During the early months of the pandemic, the company temporarily made Coursera for Campus free. It now offers a few plans with some free options.
A Coursera spokesperson told Higher Ed Dive late last year the company is focused on investing in this service and is using the $130 million it raised last year to grow its content catalog and expand internationally.
More than 130 colleges are paying customers of Coursera for Campus, according to its SEC filing. Overall, revenue from colleges, businesses and government agencies brought in $71 million for the company in 2020, a 47% increase from the year before.
The momentum is likely a big part of the reason Coursera is going public now, Hill said.
Still, the company faces headwinds. Though its revenue grew by more than half to $294 million last year, its net loss increased 43% to nearly $67 million.

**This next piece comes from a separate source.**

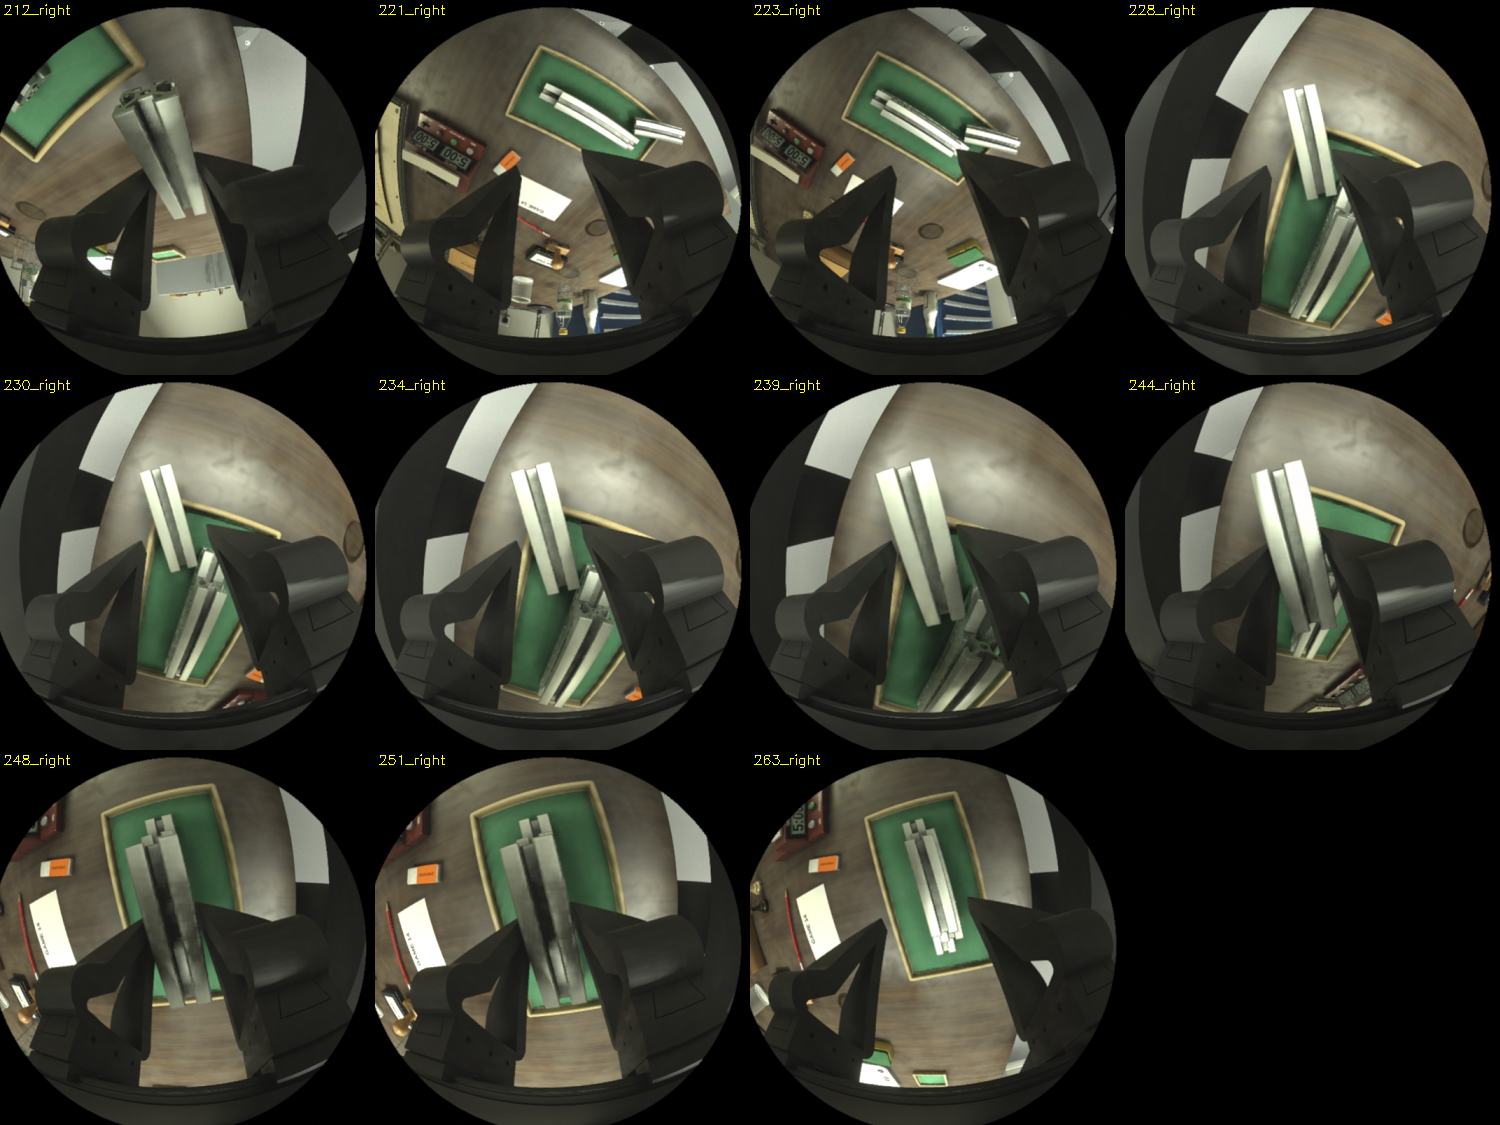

Coursera noted in its SEC filing that it has incurred significant net losses since its start and doesn't expect to be profitable "for the foreseeable future" as it expands its platform and improves its technology.
It's also unclear if colleges and students will disfavor online learning once more face-to-face options become available. "[W]e cannot predict whether these trends will continue if and when the pandemic begins to subside, restrictions ease, and the risk and barriers associated with in-person learning and training decrease," the company wrote.